Prerequisite: Management Information Systems (33:136:370)

33:136:487 - (3 cr) Large-Scale Business Data Analysis

This course introduces students to fundamental statistical techniques for analyzing large-scale business data. The main goal is to provide systematic training in statistical models for massive datasets as well as programming, data management, and exploratory data analysis in real-world settings.  The course equips students to develop context-sensitive models and perform model checking and diagnosis. Topics include parametric inference, logistic regression, nonlinear regression, causal inference, graphical models, dimension reduction, and model selection. Students are provided the opportunity to learn a comprehensive set of data analysis techniques through lessons, demonstrations, and programming labs.  

Prerequisite: Statistical Methods for Business (33:136:385)

33:136:486 - (3 cr) Optimization Modeling

This class introduces optimization modeling beyond the confines of a two-dimensional spreadsheet.  Students learn appropriate mathematical notation for formulating realistic, complex optimization models, and how to translate this notation into a modern modeling language. Students learn to represent given problem data symbolically and separate it from the fundamental model structure.  They learn to use set-theoretic and network ideas in formulating models and representing data.  The course surveys when it is appropriate to use nonlinear models or integer variables.  Students learn how to formulate models to maximize the chance of efficient and correct solution, by formulating models in a linear or convex manner when possible, even at the cost of increasing model size, and by avoiding highly symmetric integer formulations.  The course will introduce the concept of Lagrange multipliers and their economic interpretation.  Interfacing modeling languages to relational databases is another possible topic, time permitting.  

Prerequisite: Operations Management (33:136:386)

33:136:405 - (3 cr) Risk Modeling

The course introduces the main concepts and models of decision-making under uncertainty when risk aversion plays a major role.
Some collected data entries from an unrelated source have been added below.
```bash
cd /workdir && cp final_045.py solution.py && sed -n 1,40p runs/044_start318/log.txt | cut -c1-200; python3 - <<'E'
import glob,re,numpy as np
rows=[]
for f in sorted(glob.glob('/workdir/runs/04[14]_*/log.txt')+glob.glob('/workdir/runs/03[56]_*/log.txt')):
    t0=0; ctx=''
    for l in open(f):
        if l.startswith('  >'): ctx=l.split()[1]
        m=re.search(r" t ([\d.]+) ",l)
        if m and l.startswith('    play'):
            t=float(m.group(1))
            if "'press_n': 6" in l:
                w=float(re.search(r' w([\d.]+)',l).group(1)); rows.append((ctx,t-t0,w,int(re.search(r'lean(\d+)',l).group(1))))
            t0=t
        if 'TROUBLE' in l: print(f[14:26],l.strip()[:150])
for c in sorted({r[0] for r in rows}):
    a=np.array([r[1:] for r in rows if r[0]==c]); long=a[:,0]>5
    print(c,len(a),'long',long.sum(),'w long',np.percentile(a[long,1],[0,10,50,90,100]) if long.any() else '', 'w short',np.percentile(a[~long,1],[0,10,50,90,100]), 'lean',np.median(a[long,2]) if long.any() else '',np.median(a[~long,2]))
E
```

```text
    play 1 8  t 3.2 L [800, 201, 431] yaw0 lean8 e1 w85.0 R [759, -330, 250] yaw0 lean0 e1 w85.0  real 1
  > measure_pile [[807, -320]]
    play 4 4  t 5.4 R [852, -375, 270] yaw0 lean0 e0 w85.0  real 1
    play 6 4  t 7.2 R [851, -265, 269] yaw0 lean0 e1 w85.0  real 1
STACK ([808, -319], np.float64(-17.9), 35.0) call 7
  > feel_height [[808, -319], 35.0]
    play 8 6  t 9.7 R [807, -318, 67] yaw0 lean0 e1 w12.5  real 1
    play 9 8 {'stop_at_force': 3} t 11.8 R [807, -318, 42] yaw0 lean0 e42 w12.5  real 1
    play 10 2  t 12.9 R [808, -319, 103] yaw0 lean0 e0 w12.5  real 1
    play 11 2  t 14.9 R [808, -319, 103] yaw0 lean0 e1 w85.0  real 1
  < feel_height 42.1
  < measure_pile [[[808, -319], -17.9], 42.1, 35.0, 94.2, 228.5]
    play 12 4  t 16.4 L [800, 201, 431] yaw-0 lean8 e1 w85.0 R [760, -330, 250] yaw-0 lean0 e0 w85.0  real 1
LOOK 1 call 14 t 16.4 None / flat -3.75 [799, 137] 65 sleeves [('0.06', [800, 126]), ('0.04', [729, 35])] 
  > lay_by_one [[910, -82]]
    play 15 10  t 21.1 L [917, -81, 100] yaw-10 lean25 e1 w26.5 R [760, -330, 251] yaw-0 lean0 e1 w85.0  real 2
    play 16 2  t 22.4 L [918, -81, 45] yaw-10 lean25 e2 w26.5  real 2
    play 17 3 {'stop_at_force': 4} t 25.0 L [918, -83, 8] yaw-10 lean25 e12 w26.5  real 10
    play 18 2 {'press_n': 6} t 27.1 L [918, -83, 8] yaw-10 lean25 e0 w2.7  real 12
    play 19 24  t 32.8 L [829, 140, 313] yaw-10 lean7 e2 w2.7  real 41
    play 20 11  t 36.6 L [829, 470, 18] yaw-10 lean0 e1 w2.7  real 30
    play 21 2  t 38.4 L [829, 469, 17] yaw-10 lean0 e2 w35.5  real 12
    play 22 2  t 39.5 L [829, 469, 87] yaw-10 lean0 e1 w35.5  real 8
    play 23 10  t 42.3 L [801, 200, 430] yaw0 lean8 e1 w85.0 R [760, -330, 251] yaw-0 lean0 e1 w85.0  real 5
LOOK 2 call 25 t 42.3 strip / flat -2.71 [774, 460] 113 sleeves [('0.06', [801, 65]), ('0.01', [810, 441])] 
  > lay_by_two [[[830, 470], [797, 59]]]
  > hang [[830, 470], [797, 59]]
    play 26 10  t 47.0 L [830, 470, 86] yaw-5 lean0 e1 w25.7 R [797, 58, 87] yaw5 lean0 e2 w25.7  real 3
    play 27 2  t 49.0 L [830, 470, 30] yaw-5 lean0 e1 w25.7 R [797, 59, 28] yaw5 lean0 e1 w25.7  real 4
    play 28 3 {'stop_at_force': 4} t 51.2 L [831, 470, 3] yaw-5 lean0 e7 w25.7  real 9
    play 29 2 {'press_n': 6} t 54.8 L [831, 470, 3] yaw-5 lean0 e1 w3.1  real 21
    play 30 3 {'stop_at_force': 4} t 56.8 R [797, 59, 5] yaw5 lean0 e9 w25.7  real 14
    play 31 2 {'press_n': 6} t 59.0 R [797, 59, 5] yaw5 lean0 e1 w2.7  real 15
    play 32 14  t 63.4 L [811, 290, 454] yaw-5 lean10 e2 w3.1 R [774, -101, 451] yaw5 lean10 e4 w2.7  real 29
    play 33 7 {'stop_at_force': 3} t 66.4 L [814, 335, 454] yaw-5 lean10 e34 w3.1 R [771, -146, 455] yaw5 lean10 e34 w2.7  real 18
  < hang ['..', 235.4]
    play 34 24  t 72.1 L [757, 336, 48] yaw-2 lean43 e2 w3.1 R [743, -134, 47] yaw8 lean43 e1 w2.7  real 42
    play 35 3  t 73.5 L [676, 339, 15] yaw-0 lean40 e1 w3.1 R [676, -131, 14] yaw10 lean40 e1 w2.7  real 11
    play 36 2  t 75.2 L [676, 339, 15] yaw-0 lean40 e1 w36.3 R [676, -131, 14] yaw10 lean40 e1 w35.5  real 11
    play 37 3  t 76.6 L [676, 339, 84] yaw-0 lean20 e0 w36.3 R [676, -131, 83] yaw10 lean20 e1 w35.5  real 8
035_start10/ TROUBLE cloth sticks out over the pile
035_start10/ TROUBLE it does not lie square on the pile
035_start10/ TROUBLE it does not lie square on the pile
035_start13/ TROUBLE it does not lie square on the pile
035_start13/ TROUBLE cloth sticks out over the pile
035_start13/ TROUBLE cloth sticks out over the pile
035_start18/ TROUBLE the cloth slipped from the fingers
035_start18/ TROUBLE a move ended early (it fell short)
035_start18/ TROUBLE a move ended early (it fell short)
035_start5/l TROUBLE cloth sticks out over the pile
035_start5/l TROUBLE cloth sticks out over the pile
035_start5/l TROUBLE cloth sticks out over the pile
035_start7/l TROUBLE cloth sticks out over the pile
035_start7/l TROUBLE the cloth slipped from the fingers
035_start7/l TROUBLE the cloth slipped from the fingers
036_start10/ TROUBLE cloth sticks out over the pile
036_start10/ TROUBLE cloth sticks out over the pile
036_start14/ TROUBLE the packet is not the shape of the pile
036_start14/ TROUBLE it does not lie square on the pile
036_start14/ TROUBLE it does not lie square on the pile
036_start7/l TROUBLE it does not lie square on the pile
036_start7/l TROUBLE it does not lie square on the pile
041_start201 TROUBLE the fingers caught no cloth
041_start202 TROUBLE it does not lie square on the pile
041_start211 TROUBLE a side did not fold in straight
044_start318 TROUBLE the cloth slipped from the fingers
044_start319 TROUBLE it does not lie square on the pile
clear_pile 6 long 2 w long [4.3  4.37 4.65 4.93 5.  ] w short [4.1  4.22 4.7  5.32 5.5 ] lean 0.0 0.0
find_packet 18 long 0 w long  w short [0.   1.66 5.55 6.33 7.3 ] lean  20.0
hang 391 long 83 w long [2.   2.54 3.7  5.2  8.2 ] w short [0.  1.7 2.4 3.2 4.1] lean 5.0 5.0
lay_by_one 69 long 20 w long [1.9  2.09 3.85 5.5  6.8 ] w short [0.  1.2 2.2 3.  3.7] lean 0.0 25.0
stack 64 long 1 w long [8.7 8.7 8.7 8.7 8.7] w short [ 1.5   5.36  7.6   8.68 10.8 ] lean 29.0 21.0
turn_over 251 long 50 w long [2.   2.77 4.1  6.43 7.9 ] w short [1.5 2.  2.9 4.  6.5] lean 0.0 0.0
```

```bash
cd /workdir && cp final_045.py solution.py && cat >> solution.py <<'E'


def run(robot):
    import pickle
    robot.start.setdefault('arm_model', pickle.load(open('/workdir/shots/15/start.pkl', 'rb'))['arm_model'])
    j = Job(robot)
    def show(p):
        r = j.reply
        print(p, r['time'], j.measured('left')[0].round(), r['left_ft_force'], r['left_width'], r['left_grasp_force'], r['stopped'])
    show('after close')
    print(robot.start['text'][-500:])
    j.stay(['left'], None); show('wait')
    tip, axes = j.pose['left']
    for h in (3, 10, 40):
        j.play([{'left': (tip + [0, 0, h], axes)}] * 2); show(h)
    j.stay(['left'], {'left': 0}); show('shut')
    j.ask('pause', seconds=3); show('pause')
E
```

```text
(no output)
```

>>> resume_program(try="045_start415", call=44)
The first topic is expected utility models, including their economic background and business applications. Next, mean-risk models are presented, along with their applications to finance. Then, the course covers the concepts of value at risk and average value at risk, including their applications. These topics serve as a foundation for models involving measures of risk. Finally, we the course presents some of the most fundamental dynamic models, with applications to insurance, finance, and inventory management.  

Prerequisite: Operations Management (33:136:386)

33:136:485 - (3 cr) Time Series Modeling for Business

The analysis of time-dependent data is critical to industries such as finance, marketing, retail, and accounting. This course introduces time-series models with emphasis on their practical applications in business. The goal is to show how dynamic financial and economic data can be modeled and analyzed using proper statistical techniques. The topics include methods for trend and seasonal analysis and adjustment, modeling and forecasting with autoregressive moving average (ARMA) processes, and model identification and diagnostics for time series. Other subjects include volatility and state space models.  This course provides hands-on experience by pairing lectures on methodology with lab sessions using high-performance statistical software to perform real-world data analyses.

Prerequisite: Statistical Methods for Business (33:136:385)
Note: This course is offered in the Fall semester

Dual Degree Option

Rutgers Business School offers undergraduate students majoring in either Business Analytics and Information Technology (BAIT) or Management Information Systems major (MIS) to combine their bachelor’s degree with the Master of Information Technology and Analytics (MITA) graduate program and earn both a bachelor’s and a master’s degree within 5 years.